Be really, really careful here.

The reason it works is because it changes the memory to be type
stable, so it gets the previous values, if the structure has
not been reused, and signals a selwakeup() where there is no
one waiting.  If the structure *has* been reused, then it issues
a selwakeup() to a potentially unrelated thread.  In most cases,
this is a harmless event, that's not even being checked for; in
other cases, it's being checked for, and it looks like a bogus
return.

Most code that sits in a select loop will only trigger if a bit
is set.  However, it's a perfectly valid thing to think that you
won't get spurios returns -- and write code that *depends* on not
getting spurious returns.

Since I've only been following this vs. -current by reading,
rather than running, source code, and reading, rather than
applying patches, this is just my initial reaction to the patch.

So take the following with a grain of salt...

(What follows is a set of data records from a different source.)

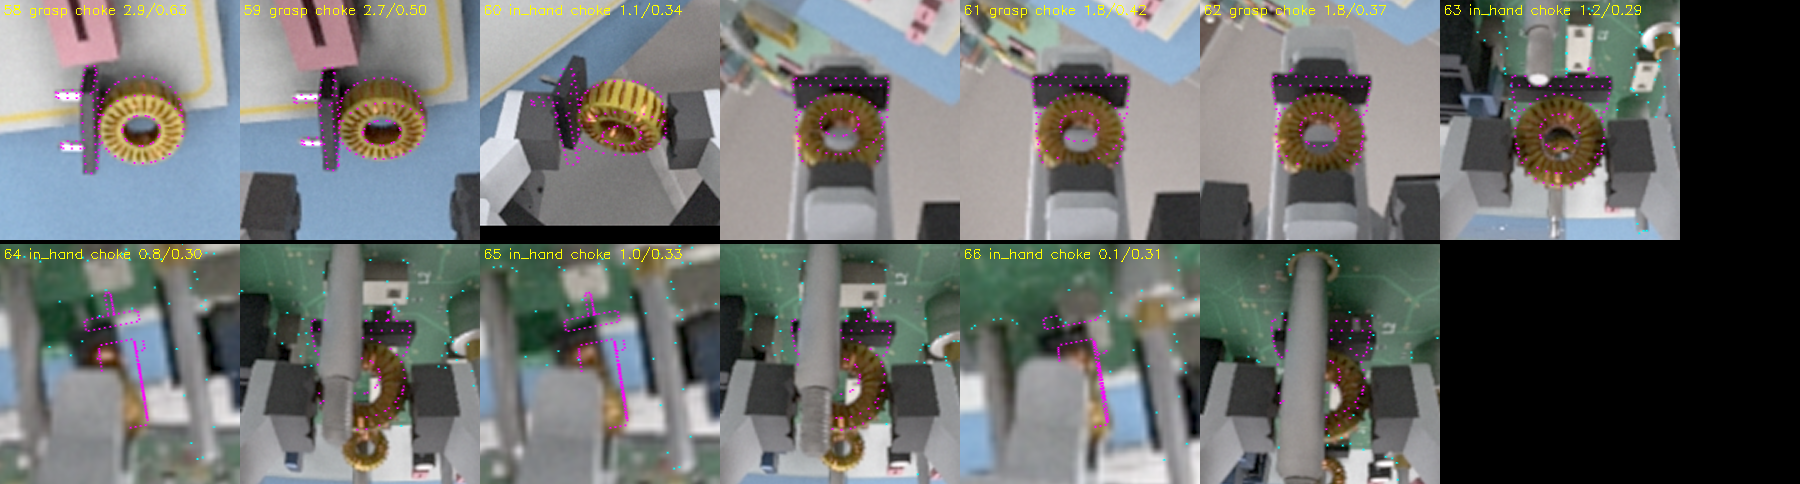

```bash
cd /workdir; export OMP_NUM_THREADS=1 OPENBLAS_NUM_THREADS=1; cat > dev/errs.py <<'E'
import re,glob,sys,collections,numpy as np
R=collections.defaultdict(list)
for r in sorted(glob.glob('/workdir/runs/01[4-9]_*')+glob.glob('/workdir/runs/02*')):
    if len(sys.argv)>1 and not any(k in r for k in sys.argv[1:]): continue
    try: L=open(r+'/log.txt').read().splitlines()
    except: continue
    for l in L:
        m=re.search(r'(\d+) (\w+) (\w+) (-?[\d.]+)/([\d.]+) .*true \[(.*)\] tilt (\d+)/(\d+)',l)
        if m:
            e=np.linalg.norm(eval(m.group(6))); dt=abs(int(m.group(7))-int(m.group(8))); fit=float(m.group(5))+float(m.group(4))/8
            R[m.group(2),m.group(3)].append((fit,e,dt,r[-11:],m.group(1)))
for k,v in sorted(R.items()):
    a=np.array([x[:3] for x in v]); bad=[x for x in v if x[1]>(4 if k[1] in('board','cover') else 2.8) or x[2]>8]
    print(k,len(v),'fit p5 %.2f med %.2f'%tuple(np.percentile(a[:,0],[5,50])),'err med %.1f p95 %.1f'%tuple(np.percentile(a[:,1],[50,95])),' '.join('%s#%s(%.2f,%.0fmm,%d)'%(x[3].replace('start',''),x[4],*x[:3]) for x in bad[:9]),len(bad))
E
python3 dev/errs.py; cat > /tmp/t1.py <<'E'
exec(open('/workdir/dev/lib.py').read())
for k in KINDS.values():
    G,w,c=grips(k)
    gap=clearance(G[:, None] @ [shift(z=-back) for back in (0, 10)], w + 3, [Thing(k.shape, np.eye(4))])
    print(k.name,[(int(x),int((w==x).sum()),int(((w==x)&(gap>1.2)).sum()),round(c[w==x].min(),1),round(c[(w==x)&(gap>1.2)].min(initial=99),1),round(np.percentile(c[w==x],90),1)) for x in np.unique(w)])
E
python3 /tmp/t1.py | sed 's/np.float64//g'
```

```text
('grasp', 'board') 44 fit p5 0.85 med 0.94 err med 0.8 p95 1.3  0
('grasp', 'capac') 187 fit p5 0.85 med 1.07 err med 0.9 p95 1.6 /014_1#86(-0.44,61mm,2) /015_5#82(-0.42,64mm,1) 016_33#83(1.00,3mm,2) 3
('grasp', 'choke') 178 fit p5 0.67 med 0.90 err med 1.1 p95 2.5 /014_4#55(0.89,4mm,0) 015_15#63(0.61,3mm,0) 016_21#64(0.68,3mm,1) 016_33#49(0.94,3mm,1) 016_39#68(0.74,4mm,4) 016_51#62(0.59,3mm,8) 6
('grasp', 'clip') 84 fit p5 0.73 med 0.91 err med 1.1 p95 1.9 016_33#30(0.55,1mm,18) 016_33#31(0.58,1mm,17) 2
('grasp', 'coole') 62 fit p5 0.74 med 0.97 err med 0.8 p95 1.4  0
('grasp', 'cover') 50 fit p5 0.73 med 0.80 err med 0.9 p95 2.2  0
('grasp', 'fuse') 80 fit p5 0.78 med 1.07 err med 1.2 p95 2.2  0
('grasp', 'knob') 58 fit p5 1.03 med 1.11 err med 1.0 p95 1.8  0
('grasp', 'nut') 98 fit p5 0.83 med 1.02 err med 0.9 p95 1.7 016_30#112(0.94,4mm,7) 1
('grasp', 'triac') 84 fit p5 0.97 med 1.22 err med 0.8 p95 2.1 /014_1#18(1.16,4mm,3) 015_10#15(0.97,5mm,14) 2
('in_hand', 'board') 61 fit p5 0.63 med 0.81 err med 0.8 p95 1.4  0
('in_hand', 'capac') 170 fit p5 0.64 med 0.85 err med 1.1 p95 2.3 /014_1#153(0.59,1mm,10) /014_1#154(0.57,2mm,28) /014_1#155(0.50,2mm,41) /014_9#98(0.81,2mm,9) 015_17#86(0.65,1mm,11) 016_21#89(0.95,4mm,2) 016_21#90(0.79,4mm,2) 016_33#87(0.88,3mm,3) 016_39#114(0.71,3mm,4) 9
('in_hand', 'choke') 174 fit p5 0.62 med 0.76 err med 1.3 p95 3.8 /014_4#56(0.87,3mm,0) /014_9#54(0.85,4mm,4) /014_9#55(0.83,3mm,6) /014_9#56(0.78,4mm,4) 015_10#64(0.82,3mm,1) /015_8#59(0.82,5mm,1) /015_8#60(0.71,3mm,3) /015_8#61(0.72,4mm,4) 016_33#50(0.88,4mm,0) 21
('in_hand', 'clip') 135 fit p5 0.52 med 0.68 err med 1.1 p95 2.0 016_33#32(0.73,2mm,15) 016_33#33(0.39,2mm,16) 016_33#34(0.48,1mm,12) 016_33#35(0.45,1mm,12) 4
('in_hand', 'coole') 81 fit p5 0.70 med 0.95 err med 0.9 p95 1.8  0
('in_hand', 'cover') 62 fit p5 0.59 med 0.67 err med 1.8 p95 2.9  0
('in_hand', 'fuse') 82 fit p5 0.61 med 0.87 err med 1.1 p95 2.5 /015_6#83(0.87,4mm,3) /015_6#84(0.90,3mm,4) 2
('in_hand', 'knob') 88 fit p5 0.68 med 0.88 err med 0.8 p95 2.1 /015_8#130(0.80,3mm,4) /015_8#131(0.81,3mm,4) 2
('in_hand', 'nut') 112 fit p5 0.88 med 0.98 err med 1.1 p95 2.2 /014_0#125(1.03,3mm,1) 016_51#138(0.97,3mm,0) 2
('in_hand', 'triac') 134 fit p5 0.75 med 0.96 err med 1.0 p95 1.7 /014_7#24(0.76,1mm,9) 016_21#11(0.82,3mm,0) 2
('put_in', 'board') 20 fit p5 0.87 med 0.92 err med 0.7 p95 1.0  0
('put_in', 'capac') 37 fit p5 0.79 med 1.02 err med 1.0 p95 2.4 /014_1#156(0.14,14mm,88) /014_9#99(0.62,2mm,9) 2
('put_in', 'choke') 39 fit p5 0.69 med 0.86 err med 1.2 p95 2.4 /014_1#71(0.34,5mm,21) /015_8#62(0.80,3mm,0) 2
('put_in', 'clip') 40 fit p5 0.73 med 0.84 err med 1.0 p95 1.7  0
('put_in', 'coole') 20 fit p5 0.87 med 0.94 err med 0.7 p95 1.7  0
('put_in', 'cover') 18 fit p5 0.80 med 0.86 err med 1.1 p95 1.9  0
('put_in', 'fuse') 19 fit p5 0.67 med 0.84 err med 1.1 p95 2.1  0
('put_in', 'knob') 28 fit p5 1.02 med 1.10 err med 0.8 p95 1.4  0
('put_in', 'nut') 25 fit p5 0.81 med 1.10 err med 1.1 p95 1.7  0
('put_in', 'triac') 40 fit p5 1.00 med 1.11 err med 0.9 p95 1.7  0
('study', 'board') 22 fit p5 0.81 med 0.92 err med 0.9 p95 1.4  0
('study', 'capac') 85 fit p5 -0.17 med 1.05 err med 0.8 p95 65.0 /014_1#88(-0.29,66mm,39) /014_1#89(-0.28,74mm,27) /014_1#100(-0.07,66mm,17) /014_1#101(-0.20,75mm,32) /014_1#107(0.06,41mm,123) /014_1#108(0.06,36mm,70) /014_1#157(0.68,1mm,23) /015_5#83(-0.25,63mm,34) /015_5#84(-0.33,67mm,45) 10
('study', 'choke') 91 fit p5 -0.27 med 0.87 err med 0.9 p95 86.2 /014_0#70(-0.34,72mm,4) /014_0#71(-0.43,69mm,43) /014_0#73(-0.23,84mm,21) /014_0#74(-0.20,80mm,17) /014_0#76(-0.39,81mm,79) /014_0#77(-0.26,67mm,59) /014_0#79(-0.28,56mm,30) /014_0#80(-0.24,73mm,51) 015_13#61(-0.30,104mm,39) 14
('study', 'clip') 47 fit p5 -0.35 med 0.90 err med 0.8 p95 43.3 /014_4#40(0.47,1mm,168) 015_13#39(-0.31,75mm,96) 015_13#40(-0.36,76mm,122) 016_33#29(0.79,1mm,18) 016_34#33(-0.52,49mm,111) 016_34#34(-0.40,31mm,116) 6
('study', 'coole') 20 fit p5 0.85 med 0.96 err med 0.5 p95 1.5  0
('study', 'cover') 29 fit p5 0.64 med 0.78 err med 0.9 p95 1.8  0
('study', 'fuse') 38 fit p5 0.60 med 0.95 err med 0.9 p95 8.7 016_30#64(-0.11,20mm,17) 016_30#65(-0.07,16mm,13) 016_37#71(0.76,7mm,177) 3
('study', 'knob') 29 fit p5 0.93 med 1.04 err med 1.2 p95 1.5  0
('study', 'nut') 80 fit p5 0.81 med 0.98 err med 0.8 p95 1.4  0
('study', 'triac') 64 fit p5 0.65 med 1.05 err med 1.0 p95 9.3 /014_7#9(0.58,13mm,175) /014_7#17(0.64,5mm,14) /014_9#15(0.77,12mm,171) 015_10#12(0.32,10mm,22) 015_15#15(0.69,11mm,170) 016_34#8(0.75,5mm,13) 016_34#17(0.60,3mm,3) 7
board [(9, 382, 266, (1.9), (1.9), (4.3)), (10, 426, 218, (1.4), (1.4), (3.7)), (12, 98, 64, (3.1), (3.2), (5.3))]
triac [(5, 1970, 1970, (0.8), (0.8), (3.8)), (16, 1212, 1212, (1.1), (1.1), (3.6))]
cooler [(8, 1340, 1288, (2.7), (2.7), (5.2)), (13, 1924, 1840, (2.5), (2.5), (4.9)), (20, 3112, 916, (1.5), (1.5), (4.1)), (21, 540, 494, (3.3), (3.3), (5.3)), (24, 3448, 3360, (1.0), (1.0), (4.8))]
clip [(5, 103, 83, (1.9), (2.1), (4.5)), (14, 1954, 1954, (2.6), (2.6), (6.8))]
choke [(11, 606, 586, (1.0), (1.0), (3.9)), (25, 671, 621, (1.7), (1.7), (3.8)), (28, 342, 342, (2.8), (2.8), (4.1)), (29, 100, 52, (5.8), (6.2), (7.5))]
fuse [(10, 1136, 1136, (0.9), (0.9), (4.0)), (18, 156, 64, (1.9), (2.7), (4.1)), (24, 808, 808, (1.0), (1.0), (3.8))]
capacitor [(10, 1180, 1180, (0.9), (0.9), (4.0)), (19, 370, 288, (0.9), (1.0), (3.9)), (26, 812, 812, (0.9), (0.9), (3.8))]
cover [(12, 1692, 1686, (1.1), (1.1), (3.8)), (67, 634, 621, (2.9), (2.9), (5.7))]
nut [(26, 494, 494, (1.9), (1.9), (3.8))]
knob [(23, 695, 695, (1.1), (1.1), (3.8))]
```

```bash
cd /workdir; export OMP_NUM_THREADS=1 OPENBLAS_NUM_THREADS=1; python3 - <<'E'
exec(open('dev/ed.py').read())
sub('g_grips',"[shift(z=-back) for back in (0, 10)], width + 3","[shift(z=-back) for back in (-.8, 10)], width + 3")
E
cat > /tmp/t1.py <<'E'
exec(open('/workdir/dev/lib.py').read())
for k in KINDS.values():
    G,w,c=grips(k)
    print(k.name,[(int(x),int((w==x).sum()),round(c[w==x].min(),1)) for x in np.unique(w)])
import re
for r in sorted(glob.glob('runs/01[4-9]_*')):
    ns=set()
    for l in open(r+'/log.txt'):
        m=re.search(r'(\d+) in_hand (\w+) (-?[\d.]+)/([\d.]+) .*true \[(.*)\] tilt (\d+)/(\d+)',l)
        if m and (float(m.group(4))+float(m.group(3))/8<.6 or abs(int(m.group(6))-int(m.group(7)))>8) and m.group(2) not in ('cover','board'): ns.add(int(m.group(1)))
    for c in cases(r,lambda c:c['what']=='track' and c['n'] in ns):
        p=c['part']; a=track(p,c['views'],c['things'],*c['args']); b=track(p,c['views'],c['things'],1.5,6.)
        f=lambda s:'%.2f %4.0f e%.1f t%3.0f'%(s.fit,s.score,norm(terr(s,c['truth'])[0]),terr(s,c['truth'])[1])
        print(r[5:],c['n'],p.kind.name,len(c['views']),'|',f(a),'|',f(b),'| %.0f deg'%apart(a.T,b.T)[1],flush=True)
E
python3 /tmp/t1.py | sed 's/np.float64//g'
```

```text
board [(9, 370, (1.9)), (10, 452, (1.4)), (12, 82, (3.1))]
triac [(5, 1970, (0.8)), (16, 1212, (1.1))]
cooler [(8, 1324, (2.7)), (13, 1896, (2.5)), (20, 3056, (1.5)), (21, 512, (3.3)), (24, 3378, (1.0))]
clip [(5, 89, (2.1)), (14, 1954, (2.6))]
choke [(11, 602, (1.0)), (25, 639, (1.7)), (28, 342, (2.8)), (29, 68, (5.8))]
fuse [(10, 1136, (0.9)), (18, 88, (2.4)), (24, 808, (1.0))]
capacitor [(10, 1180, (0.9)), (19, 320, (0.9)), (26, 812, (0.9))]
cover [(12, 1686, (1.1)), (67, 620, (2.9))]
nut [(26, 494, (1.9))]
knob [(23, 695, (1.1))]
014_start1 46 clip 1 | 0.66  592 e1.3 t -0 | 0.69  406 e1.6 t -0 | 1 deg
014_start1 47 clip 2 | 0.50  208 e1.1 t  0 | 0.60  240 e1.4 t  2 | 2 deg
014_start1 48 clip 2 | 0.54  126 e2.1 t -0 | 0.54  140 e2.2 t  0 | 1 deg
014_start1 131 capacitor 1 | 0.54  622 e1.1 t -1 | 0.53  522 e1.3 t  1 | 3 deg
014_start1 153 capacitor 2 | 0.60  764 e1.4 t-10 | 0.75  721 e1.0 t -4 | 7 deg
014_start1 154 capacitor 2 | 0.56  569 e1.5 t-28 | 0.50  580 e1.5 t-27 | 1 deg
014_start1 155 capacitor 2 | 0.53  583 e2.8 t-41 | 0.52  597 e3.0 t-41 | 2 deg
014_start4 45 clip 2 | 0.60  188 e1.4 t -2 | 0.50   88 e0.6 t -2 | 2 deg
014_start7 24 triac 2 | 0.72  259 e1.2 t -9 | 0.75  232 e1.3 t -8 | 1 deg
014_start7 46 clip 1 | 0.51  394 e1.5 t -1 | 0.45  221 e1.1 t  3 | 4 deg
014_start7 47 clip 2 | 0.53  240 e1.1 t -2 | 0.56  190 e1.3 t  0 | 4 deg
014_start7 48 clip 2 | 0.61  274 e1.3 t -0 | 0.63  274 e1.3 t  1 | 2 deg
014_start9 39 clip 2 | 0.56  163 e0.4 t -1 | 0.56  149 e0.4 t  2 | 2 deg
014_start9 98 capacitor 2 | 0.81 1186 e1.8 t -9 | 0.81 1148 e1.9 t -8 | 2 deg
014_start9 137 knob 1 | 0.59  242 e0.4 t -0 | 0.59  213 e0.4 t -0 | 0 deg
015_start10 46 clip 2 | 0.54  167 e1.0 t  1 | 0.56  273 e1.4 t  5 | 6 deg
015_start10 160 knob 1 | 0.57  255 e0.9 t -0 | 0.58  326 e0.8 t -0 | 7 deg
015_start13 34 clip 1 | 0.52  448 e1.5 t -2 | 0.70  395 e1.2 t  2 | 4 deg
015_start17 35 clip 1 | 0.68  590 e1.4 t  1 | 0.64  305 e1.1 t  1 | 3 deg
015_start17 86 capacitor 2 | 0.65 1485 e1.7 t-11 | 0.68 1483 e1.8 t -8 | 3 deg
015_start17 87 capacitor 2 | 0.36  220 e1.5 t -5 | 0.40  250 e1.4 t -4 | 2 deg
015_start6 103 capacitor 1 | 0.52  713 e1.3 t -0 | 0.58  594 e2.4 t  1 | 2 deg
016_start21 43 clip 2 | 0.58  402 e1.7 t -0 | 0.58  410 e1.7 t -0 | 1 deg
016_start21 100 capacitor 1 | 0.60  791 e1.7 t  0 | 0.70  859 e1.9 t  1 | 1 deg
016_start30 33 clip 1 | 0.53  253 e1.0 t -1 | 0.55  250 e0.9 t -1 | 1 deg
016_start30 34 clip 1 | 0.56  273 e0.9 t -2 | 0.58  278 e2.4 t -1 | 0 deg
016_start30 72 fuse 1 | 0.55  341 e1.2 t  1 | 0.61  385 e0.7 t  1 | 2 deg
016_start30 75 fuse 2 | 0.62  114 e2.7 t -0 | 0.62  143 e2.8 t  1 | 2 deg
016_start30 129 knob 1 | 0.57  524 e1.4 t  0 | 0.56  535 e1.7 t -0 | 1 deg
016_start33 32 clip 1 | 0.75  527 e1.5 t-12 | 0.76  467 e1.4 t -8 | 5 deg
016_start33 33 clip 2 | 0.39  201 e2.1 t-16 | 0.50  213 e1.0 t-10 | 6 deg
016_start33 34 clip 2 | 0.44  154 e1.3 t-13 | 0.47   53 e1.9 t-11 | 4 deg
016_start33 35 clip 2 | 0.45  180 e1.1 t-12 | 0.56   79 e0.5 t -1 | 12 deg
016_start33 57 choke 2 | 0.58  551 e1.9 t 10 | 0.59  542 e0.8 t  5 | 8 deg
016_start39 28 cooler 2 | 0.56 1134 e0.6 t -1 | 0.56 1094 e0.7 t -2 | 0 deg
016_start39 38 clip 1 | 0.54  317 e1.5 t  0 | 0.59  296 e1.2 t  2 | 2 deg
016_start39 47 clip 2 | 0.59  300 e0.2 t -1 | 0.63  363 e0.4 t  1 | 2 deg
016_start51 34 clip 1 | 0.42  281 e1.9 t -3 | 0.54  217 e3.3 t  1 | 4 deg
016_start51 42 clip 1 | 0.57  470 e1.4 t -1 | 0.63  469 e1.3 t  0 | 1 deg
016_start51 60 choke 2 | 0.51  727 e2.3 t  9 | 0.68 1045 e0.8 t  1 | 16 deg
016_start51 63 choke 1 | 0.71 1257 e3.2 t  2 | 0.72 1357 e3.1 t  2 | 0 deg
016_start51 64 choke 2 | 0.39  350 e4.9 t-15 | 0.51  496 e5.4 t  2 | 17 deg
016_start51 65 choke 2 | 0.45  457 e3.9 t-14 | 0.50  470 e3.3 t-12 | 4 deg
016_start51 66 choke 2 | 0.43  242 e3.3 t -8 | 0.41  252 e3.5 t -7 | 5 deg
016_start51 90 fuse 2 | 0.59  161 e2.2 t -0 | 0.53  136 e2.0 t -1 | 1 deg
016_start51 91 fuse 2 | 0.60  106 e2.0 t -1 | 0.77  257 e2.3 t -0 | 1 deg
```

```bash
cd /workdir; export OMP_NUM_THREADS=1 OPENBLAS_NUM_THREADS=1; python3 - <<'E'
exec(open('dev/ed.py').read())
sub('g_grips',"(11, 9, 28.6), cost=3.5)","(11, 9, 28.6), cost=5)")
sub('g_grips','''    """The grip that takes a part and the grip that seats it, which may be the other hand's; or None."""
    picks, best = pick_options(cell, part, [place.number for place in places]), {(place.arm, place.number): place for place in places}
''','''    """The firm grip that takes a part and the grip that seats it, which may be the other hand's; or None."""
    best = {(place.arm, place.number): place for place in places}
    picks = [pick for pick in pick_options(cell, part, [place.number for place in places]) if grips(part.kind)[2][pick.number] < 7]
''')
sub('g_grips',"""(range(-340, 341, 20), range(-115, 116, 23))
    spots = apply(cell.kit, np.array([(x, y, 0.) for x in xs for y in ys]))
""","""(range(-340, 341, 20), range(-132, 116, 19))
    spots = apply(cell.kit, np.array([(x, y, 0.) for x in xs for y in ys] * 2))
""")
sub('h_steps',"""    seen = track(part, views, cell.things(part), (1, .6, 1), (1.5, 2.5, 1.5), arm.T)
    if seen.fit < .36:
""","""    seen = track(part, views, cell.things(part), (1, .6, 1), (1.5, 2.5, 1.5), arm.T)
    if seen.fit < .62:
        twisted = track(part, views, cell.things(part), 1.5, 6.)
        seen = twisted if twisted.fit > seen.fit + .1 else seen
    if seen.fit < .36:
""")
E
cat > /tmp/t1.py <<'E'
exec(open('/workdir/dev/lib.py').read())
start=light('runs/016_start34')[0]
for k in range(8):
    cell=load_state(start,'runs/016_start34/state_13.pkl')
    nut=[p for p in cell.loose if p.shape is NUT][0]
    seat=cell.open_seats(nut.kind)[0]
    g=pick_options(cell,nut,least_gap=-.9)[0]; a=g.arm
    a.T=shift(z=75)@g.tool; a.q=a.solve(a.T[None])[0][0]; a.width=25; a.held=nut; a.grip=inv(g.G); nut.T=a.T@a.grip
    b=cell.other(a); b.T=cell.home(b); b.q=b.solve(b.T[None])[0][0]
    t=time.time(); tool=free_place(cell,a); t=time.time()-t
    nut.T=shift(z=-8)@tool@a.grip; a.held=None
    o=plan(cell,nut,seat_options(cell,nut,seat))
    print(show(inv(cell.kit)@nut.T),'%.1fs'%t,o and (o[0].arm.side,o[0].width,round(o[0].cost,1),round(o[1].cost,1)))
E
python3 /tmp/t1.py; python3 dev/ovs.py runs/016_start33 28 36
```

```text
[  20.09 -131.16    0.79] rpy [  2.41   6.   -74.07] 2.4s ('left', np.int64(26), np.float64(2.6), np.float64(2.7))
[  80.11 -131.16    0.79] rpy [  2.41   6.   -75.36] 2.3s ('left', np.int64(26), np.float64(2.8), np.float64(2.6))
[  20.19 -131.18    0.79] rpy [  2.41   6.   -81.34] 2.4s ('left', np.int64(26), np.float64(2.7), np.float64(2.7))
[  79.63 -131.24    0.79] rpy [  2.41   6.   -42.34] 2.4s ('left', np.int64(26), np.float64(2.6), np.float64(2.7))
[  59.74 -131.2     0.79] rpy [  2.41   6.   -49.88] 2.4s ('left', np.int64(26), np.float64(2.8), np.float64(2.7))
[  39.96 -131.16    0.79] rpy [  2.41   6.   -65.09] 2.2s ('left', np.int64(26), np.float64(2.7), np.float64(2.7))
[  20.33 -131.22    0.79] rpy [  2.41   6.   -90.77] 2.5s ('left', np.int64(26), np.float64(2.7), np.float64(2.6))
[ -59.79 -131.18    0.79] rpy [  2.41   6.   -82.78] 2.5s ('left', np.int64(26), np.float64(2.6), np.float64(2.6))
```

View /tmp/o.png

On the other hand: there is a *real* problem here; again, from
just reading the code, it looks like a pretty deep one having to
do with events being things which happen *on* descriptors, rather
than *to* processes (or threads).

I expect that the problem is that a thread has been terminated,
and it is the thread which opened a socket, and then did the
listen on it, but isn't around to do the accept, or receive the
connection event.

It's a deep problem because descriptors belong to processes, not
threads, and events belong to the decriptors, not to the callers;
before KSE's, it was OK to treat it as a commutitive property.

I rather expect that there is a similar panic that will show up
during stress testing, which will occur at NETISR on incoming
connections, in the bottom half of the "accept" code, which has
a similar looking selwakeup() call.

Probably, the only way to fix this is to make it a process event
rather than a thread event, which would avoid the list removal
and subsequent dereference.  Kind of an ugly kludge.  8-(.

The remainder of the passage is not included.